Baca juga: Jangan Salah! Ini Perbedaan Bitcoin dan Blockchain yang Wajib Kamu Pahami
Penguatan Dollar AS Tekan Pasar Kripto
Sejumlah faktor menjadi pemicu utama tekanan di pasar kripto. Salah satunya adalah penguatan dollar AS yang cukup agresif dalam beberapa waktu terakhir. Penguatan ini dipengaruhi oleh dinamika kebijakan moneter Amerika Serikat, termasuk munculnya figur Federal Reserve yang dinilai cenderung hawkish dan berpotensi mempertahankan suku bunga tinggi lebih lama.
Dalam kondisi suku bunga tinggi, suku bunga riil berpeluang meningkat. Situasi ini biasanya tidak ramah bagi aset berisiko seperti kripto, karena investor lebih tertarik menyimpan dana dalam bentuk dollar AS atau obligasi pemerintah yang menawarkan imbal hasil lebih stabil. Akibatnya, arus dana keluar dari pasar kripto pun sulit dihindari.

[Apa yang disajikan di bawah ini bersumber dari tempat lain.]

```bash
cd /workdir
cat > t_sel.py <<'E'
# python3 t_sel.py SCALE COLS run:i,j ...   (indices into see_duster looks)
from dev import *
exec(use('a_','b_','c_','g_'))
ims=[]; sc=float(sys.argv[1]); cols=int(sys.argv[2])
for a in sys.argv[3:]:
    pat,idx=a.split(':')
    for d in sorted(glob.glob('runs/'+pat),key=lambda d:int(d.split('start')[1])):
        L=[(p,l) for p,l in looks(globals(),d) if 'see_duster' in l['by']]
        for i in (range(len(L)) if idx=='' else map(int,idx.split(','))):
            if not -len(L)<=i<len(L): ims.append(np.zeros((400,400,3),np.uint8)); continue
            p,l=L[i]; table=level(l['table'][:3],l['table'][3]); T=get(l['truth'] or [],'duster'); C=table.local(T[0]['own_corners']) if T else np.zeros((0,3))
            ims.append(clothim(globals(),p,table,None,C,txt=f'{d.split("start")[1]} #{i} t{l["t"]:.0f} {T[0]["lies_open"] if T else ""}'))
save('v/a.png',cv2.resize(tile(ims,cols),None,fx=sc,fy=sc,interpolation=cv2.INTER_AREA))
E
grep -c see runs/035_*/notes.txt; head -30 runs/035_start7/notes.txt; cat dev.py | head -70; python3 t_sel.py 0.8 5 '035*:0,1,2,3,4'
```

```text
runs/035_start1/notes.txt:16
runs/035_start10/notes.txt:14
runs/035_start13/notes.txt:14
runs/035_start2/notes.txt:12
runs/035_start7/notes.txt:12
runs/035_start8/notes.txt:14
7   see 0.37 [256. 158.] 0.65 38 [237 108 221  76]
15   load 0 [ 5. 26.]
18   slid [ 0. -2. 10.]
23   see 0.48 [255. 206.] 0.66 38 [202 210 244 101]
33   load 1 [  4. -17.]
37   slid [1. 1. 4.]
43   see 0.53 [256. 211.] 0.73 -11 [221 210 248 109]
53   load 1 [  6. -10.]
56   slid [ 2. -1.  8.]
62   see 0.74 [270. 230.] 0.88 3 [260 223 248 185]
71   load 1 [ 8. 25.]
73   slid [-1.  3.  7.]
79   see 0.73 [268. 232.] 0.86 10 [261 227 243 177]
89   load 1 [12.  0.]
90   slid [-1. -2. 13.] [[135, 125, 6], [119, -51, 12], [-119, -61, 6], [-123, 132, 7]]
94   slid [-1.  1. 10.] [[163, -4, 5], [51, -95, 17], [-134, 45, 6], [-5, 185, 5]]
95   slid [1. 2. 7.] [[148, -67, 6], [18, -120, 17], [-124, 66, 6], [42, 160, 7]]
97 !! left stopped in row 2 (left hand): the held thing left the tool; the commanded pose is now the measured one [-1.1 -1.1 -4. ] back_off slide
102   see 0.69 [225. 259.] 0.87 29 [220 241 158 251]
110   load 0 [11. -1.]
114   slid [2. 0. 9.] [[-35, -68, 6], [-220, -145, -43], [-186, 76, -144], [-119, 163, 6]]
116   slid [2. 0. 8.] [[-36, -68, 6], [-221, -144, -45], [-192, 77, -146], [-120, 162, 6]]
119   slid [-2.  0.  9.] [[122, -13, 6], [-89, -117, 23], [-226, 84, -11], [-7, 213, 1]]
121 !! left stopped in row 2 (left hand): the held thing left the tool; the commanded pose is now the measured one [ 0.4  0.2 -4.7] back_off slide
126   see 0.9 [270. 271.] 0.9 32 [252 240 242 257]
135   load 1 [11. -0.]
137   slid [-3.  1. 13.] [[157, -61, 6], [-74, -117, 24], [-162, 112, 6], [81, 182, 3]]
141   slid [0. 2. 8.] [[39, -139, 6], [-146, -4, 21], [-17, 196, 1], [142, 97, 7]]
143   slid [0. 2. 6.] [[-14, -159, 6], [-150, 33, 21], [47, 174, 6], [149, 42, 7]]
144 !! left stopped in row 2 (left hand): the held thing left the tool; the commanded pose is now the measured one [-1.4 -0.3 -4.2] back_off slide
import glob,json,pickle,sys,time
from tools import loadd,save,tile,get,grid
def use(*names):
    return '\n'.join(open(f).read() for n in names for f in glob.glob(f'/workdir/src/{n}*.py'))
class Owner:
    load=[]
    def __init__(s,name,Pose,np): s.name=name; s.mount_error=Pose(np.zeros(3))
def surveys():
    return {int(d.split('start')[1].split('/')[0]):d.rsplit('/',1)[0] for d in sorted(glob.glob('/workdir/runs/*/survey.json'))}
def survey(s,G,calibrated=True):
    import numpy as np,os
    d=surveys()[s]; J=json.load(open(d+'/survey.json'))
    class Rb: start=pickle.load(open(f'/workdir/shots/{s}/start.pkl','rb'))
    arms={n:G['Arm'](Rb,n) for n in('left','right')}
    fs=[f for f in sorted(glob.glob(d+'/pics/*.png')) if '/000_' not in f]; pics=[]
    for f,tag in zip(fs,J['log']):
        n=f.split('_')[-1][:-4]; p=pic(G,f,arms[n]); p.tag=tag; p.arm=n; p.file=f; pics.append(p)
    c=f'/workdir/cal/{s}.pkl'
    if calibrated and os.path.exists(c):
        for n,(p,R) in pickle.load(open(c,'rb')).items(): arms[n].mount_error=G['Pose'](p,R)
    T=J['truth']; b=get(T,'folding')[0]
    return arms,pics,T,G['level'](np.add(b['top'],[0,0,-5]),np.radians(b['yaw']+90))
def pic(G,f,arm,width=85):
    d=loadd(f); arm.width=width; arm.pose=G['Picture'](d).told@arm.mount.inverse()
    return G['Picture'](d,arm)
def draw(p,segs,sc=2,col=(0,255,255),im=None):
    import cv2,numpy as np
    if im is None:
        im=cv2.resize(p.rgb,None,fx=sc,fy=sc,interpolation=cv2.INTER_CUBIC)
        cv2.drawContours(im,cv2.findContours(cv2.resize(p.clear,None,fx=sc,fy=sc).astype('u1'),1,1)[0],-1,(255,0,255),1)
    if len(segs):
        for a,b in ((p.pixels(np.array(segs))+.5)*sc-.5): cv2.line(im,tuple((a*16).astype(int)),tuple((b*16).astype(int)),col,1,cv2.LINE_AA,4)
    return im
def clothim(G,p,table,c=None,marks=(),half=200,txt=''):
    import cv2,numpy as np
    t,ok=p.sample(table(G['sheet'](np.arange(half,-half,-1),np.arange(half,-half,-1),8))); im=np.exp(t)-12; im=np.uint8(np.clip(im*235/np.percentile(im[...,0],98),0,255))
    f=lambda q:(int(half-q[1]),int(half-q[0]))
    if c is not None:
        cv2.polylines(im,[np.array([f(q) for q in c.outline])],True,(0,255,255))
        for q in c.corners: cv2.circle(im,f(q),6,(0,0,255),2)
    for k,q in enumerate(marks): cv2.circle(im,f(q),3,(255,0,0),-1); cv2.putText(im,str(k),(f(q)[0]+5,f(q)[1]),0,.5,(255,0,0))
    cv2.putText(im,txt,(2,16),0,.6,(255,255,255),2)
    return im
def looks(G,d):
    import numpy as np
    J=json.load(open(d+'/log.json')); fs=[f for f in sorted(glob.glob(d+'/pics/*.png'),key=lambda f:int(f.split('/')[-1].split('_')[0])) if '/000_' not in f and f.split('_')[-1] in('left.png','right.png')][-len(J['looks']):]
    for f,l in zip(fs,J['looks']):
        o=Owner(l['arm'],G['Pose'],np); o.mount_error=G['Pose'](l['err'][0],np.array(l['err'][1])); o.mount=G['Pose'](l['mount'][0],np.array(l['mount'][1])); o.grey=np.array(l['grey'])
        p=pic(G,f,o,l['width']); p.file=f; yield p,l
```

Faktor eksternal lainnya datang dari ketegangan geopolitik, khususnya di kawasan Timur Tengah. Pernyataan keras dari pihak militer Iran terkait potensi serangan terhadap Israel, ditambah sinyal ancaman dari Amerika Serikat, memperbesar ketidakpastian global. Dalam situasi seperti ini, investor cenderung menghindari aset spekulatif dan memilih instrumen yang dianggap lebih aman.
Analis Needham, John Todaro, menilai minat investor ritel terhadap Bitcoin saat ini berada pada titik yang sangat rendah. Ia menyebut kondisi tersebut mencerminkan sikap apatis dari investor ritel. Menurutnya, volume perdagangan Bitcoin berpotensi tetap lesu setidaknya dalam satu hingga dua kuartal ke depan, sembari pasar menunggu kejelasan arah kebijakan moneter dan stabilitas global.